From the 17th century onwards, parishes were gradually given various civil functions under the poor laws, in addition to their original ecclesiastical functions. In some cases, including Astbury, the civil functions were exercised by each township separately rather than the parish as a whole. In 1866, the legal definition of 'parish' was changed to be the areas used for administering the poor laws, and so each township became a civil parish. There has therefore been no civil parish called Astbury since 1866, although the name of the ecclesiastical parish remains Astbury.

Newbold Astbury was placed under a grouped parish council with neighbouring Moreton cum Alcumlow in 1975.

==Landmarks==

St.

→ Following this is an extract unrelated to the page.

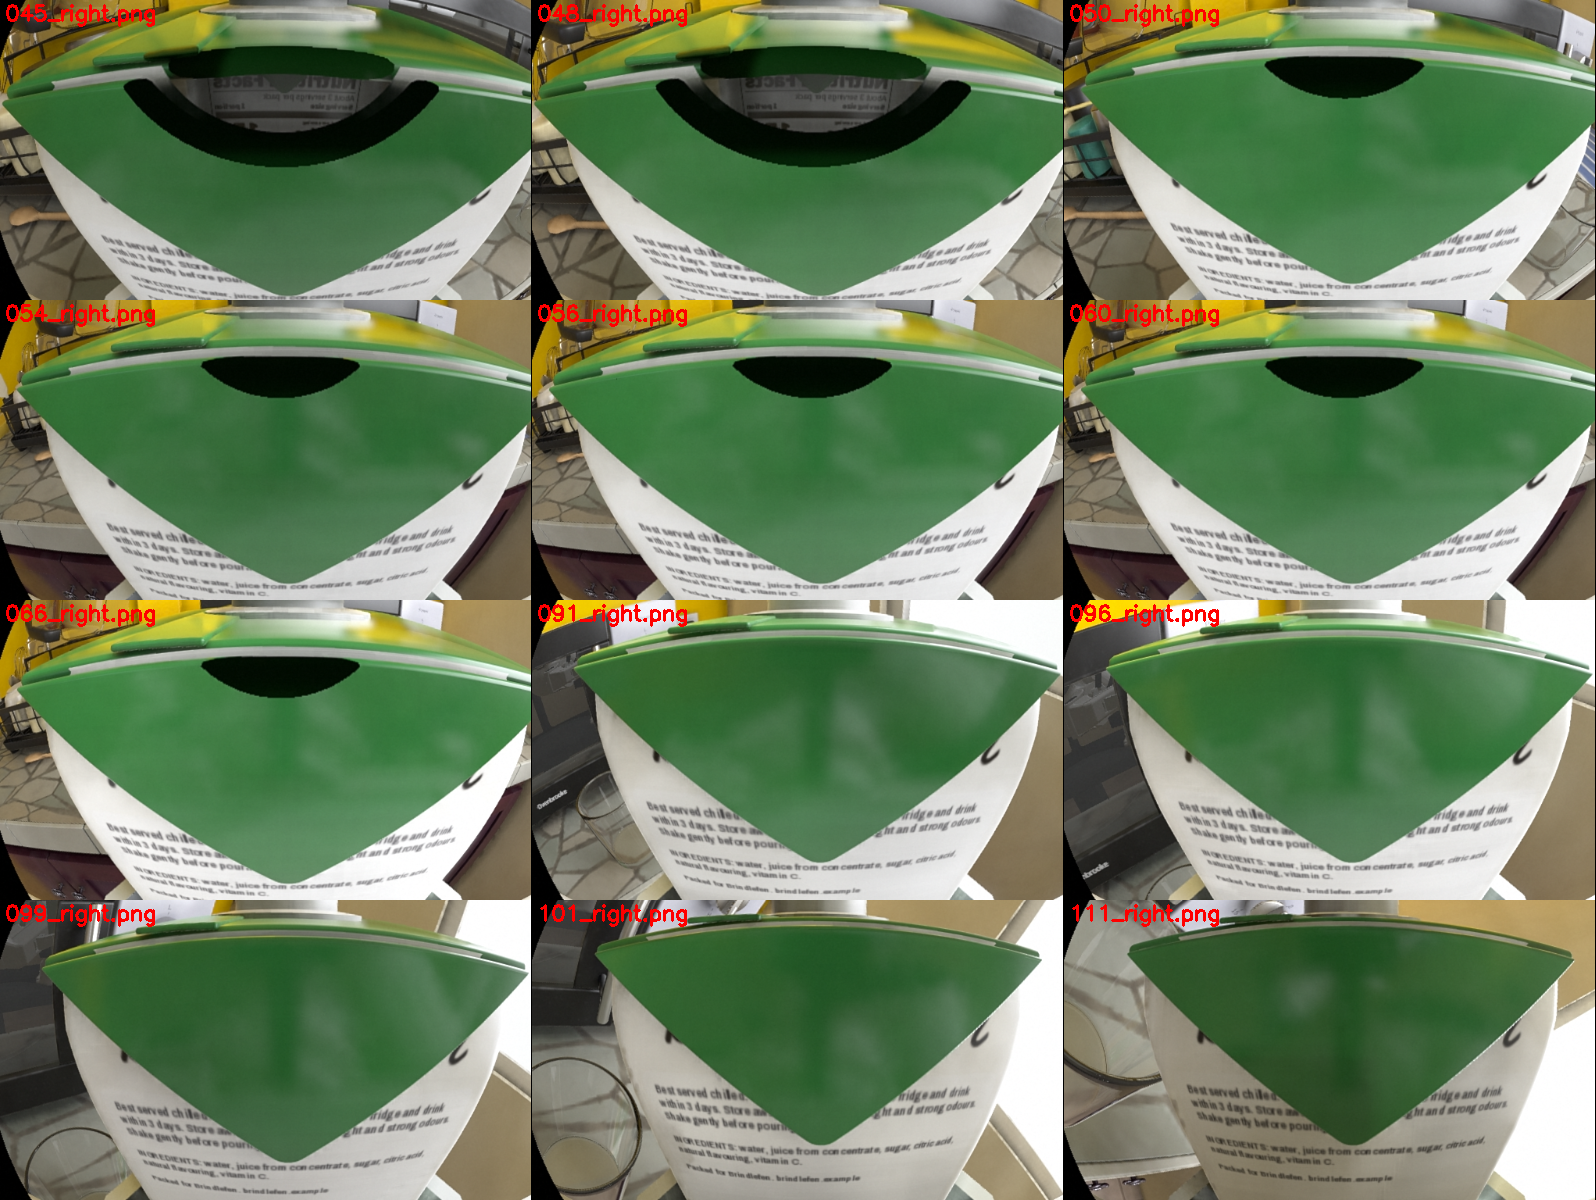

Mary's at Astbury is a large 12th-century church, rebuilt on a unique trapezoidal plan in the 13th and 14th centuries. There is a 14th-century effigy of a knight in the Lady Chapel, and another, possibly earlier, canopied tomb in the churchyard. A fragment of a Saxon cross is built into the exterior wall. Ada, fourth daughter of David, 9th Earl of Huntingdon (c1144-1219), is buried here. The church stands at the apex of the village green and is in the Early English and Perpendicular styles, built between the 13th and 15th centuries. The church was built of millstone grit and the detached spire of the mid-14th century looks to be earlier. Inside the proportions and the furniture are both distinguished. The fine woodwork includes 15th-century stalls, screen, and magnificent roofs. Sir Gilbert Scott was responsible for a modest restoration in 1862.